Complete step-by-step solution:
Now as we know that $\dfrac{d}{{dx}}{e^{ - 2x}}f\left( x \right) = {e^{ - 2x}}f'\left( x \right) + f\left( x \right)\dfrac{d}{{dx}}{e^{ - 2x}} = {e^{ - 2x}}f'\left( x \right) + f\left( x \right){e^{ - 2x}}\left( { - 2} \right) = {e^{ - 2x}}f'\left( x \right) - 2f\left( x \right){e^{ - 2x}}$ so we have,
$\Rightarrow \dfrac{d}{{dx}}{e^{ - 2x}}f\left( x \right) < 0$
So as the first derivative of ${e^{ - 2x}}f\left( x \right)$ is less than zero, so ${e^{ - 2x}}f\left( x \right)$ is a decreasing function.

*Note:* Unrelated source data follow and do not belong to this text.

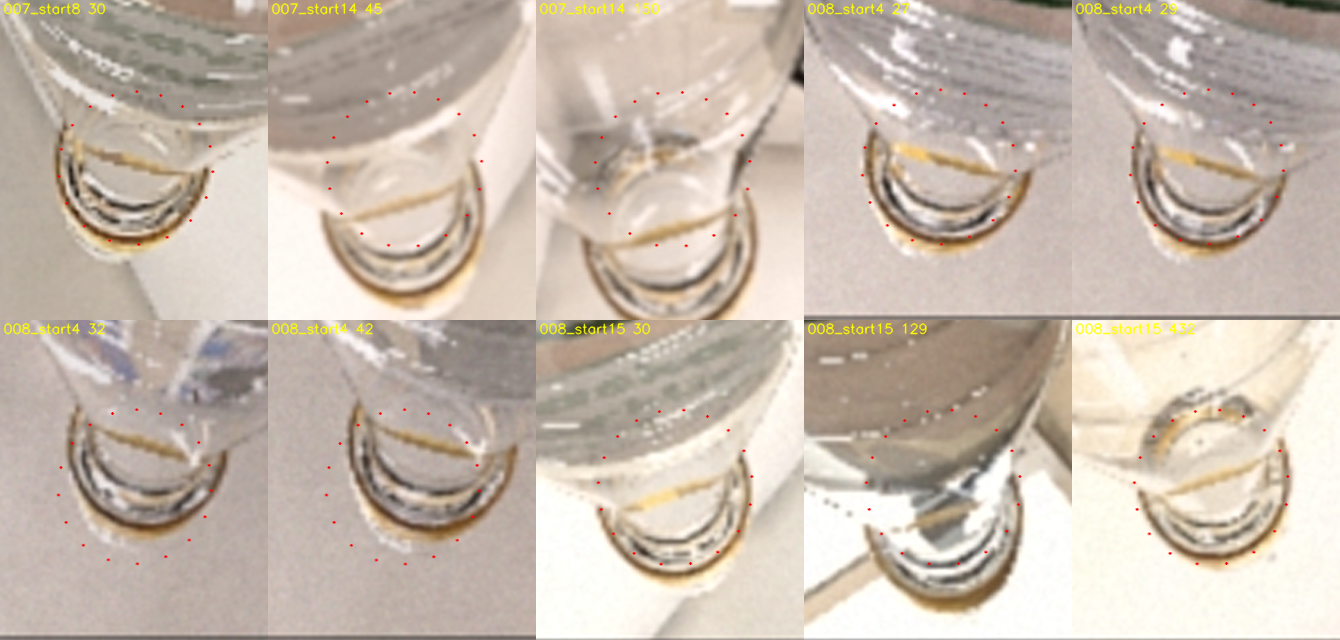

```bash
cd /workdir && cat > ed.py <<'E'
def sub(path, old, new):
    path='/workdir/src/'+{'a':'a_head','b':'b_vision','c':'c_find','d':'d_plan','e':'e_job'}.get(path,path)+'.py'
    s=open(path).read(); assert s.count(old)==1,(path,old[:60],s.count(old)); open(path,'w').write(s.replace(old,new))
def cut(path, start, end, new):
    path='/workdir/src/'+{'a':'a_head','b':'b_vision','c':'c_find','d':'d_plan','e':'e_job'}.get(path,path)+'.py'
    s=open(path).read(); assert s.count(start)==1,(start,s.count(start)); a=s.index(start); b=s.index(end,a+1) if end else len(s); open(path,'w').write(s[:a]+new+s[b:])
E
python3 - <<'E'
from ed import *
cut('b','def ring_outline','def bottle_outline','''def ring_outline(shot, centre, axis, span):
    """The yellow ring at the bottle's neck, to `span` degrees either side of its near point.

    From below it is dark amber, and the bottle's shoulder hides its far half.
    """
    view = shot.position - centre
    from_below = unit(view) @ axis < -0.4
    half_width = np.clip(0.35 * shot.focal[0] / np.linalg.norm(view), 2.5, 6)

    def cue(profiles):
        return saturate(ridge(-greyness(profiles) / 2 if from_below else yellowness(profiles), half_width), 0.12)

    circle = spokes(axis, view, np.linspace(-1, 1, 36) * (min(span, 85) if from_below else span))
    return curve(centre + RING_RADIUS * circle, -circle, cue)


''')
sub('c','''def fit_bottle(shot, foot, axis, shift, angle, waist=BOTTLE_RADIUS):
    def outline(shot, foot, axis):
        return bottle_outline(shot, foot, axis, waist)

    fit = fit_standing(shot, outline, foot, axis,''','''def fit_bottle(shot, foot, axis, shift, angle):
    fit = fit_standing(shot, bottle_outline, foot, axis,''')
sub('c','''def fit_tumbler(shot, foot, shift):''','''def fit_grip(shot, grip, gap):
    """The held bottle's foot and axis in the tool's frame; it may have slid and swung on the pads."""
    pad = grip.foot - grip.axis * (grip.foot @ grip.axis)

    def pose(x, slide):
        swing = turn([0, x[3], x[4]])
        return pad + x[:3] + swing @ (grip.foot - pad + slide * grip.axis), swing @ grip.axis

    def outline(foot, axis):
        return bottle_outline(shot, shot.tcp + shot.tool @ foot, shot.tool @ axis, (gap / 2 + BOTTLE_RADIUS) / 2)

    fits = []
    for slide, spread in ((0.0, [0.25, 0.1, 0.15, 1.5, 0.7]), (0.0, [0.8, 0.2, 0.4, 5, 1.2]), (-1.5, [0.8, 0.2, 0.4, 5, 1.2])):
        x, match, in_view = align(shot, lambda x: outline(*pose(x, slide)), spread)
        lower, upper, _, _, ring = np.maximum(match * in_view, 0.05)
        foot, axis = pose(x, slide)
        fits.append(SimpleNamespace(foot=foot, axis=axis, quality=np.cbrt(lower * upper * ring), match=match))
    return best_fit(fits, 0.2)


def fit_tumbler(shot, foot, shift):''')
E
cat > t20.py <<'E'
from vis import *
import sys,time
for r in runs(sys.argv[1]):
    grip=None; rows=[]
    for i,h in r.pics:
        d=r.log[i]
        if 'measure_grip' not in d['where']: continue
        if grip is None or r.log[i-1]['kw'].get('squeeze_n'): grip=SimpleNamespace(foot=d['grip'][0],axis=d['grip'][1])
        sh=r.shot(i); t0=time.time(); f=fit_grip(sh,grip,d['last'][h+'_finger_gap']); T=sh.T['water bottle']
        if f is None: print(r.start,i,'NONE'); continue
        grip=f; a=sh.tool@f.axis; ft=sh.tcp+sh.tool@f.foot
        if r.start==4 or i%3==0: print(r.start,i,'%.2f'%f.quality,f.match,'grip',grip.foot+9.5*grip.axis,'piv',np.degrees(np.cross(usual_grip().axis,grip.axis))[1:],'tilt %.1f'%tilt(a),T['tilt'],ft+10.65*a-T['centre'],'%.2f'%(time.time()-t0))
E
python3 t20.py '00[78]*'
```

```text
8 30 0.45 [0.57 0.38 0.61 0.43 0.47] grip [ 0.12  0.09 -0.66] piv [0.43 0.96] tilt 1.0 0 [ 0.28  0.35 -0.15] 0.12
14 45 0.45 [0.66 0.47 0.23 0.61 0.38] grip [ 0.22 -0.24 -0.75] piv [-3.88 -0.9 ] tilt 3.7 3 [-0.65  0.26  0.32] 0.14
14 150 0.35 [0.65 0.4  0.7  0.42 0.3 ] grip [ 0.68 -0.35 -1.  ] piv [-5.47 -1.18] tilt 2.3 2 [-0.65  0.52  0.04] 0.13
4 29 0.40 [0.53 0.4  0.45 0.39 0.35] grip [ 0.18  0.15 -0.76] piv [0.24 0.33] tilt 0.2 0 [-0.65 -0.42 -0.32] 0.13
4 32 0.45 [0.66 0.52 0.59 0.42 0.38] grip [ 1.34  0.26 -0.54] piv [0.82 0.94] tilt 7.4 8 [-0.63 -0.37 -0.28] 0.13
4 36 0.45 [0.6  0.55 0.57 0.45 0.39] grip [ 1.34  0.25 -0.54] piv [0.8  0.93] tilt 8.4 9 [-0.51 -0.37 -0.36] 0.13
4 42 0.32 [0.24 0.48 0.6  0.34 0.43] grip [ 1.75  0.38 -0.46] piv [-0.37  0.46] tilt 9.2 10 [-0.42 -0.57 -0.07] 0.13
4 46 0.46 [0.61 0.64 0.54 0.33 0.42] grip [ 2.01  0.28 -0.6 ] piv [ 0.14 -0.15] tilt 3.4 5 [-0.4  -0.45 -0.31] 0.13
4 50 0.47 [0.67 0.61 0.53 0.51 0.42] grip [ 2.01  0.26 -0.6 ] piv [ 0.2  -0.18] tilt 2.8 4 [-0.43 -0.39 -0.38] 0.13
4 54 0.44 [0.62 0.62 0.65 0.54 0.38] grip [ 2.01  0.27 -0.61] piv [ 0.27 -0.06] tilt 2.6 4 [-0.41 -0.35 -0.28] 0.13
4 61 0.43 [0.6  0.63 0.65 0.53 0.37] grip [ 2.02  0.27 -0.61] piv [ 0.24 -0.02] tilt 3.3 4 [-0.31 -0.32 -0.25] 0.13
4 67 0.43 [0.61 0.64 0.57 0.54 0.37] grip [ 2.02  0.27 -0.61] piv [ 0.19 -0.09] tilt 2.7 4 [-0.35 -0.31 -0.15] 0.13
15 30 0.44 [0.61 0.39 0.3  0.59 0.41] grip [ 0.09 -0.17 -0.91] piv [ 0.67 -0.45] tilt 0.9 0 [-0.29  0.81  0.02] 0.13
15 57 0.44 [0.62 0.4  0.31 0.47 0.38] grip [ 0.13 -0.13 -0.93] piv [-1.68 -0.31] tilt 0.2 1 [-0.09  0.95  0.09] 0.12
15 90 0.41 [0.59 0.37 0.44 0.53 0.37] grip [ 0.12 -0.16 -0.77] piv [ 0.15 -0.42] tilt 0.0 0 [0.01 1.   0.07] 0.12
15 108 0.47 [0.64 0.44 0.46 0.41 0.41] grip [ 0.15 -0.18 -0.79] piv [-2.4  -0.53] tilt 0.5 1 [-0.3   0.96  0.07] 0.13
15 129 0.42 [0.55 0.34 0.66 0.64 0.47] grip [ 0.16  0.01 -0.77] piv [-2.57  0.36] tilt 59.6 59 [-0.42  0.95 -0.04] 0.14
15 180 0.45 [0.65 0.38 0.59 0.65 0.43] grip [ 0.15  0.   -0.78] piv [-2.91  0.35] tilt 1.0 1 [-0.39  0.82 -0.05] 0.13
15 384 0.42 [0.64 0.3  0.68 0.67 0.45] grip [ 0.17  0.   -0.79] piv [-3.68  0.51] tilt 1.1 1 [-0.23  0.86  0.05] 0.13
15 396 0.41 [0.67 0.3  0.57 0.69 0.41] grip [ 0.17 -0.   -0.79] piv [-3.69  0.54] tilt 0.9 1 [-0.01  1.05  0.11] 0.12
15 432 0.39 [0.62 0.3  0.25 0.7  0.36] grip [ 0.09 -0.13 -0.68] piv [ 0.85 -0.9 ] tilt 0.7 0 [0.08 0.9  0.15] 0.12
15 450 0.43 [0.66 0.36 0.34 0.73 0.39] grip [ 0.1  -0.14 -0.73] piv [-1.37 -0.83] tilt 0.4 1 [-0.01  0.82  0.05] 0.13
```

So we can say that ${e^{ - 2x}}f\left( x \right) < {\left( {{e^{ - 2x}}f\left( x \right)} \right)_{x = \dfrac{1}{2}}}$ as $f:\left[ {\dfrac{1}{2},1} \right] \to R$
$\Rightarrow {e^{ - 2x}}f\left( x \right) < {e^{ - 2\left( {\dfrac{1}{2}} \right)}}f\left( {\dfrac{1}{2}} \right)$
$\Rightarrow {e^{ - 2x}}f\left( x \right) < {e^{ - 1}}f\left( {\dfrac{1}{2}} \right)$
Now it is given that $f\left( {\dfrac{1}{2}} \right)$ = 1, so we have,
$\Rightarrow {e^{ - 2x}}f\left( x \right) < {e^{ - 1}}$
$\Rightarrow f\left( x \right) < \dfrac{{{e^{ - 1}}}}{{{e^{ - 2x}}}}$
$\Rightarrow f\left( x \right) < {e^{ - 1 + 2x}}$
Now as we calculated that f (x) > 0
$\Rightarrow 0 < f\left( x \right) < {e^{ - 1 + 2x}}$
Now integrate the above equation from ($\dfrac{1}{2}$ to 1) we have,
$\Rightarrow \int_{\dfrac{1}{2}}^1 {0dx} < \int_{\dfrac{1}{2}}^1 {f\left( x \right)dx} < \int_{\dfrac{1}{2}}^1 {\left( {{e^{ - 1 + 2x}}} \right)dx}$
Now integrate it using the property that integration of zero is zero, and $\int {{e^{ax + b}}dx} = \dfrac{{{e^{ax + b}}}}{a} + c$, where C is some integration constant so we have,
$\Rightarrow 0 < \int_{\dfrac{1}{2}}^1 {f\left( x \right)dx} < \left[ {\dfrac{{{e^{ - 1 + 2x}}}}{2}} \right]_{\dfrac{1}{2}}^1$
Now apply integrating limits we have,
$\Rightarrow 0 < \int_{\dfrac{1}{2}}^1 {f\left( x \right)dx} < \left[ {\dfrac{{{e^{ - 1 + 2}}}}{2} - \dfrac{{{e^{ - 1 + 2\left( {\dfrac{1}{2}} \right)}}}}{2}} \right]$
$\Rightarrow 0 < \int_{\dfrac{1}{2}}^1 {f\left( x \right)dx} < \left[ {\dfrac{e}{2} - \dfrac{{{e^0}}}{2}} \right]$
Now as we know that something to the power zero is always 1, so we have,
$\Rightarrow 0 < \int_{\dfrac{1}{2}}^1 {f\left( x \right)dx} < \left[ {\dfrac{e}{2} - \dfrac{1}{2}} \right]$
$\Rightarrow 0 < \int_{\dfrac{1}{2}}^1 {f\left( x \right)dx} < \left[ {\dfrac{{e - 1}}{2}} \right]$
So, $\int_{\dfrac{1}{2}}^1 {f\left( x \right)dx}$ lies in the interval, $\left( {0,\dfrac{{e - 1}}{2}} \right)$.
So this is the required answer.
Hence option (d) is the correct answer.

Note: Whenever we face such types of questions the key concept we have to remember is that always recall the basic differentiation property such as, $\dfrac{d}{{dx}}mn = m\dfrac{d}{{dx}}n + n\dfrac{d}{{dx}}m,\dfrac{d}{{dx}}{e^{nx}} = n{e^{nx}}$ and always recall the basic integration property such as $\int {{e^{ax + b}}dx} = \dfrac{{{e^{ax + b}}}}{a} + c$, where C is some integration constant.